How can we show that the relation defined for points in a plane, where the origin is included, is an equivalence relation?

To demonstrate that the relation for points in a plane relative to the origin is an equivalence relation, we must establish that it satisfies three essential properties: reflexivity, symmetry, and transitivity.

1. Reflexivity

A relation is reflexive if every element is related to itself. In this context, for any point p in the set A, we need to show that p is related to p. This can be expressed mathematically as:

For every p in A, p is related to p (denoted as p ~ p).

Using the definition of the relation, in terms of the origin o, we see that the distance from o to p is always equal to itself, confirming reflexivity.

2. Symmetry

A relation is symmetric if for any two points p and q, whenever p is related to q, q is also related to p. Mathematically:

If p ~ q (meaning the distance from o to p is the same as from o to q), then q ~ p.

This property holds true since if the distances are equal (say, both distance equals d), then it naturally follows that the distance from o to q is also d. Thus, the relation is symmetric.

3. Transitivity

A relation is transitive if whenever p is related to q and q is related to r, then p must also be related to r.
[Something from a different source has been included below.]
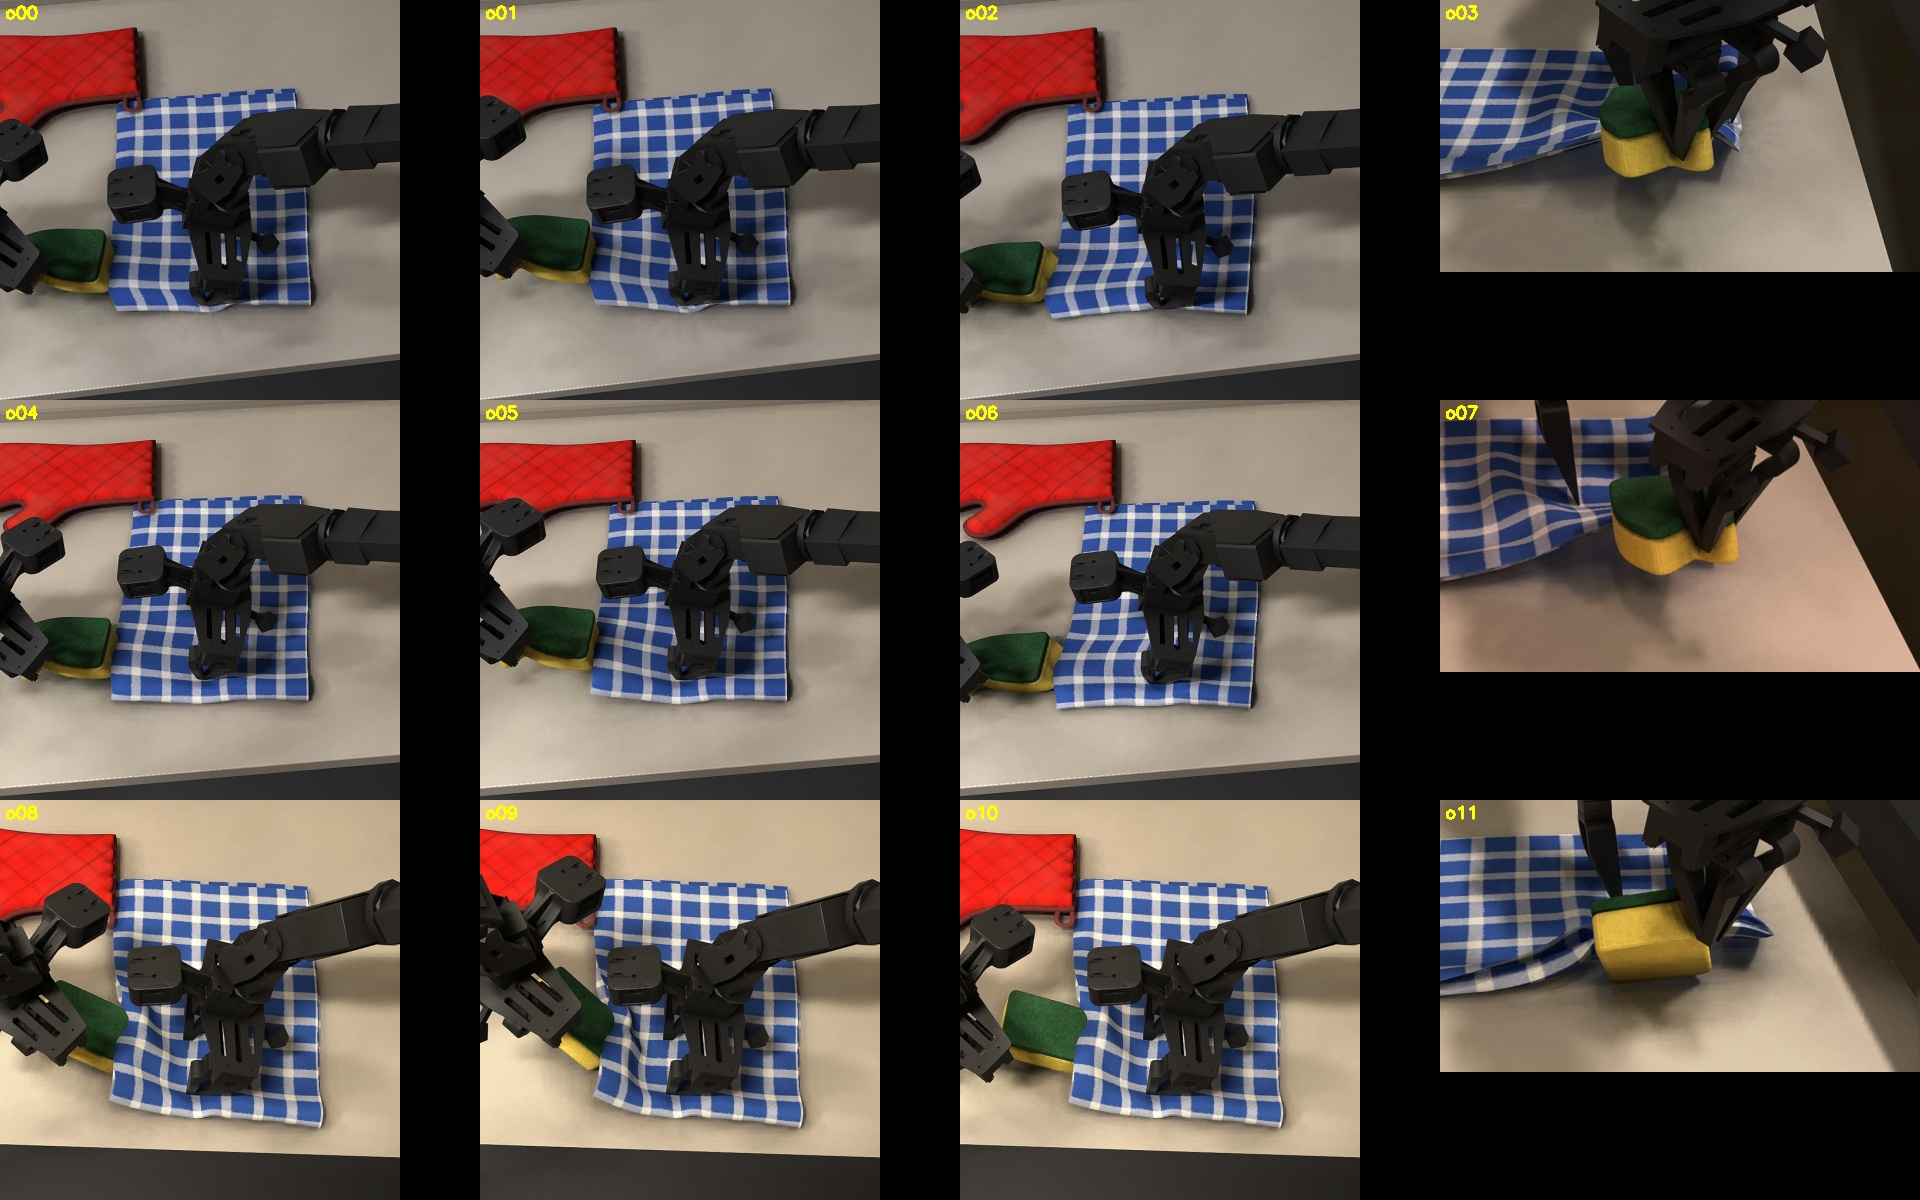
Mathematically:

If p ~ q and q ~ r, then p ~ r.

From our relation, if the distances from o to p and q are equal (both are d1) and the distances from o to q and r are equal (both are d2), then for p and q to be related, d1 must equal d2. Hence, p ~ r must also hold if the distances are equal, fulfilling the transitive property.

Conclusion

Having verified that the relation among points based on their distances to the origin is reflexive, symmetric, and transitive, we can confidently conclude that the relation is indeed an equivalence relation. This property highlights a fundamental way in which points in a plane, viewed in relation to an origin, can be categorized into equivalence classes based on their distances.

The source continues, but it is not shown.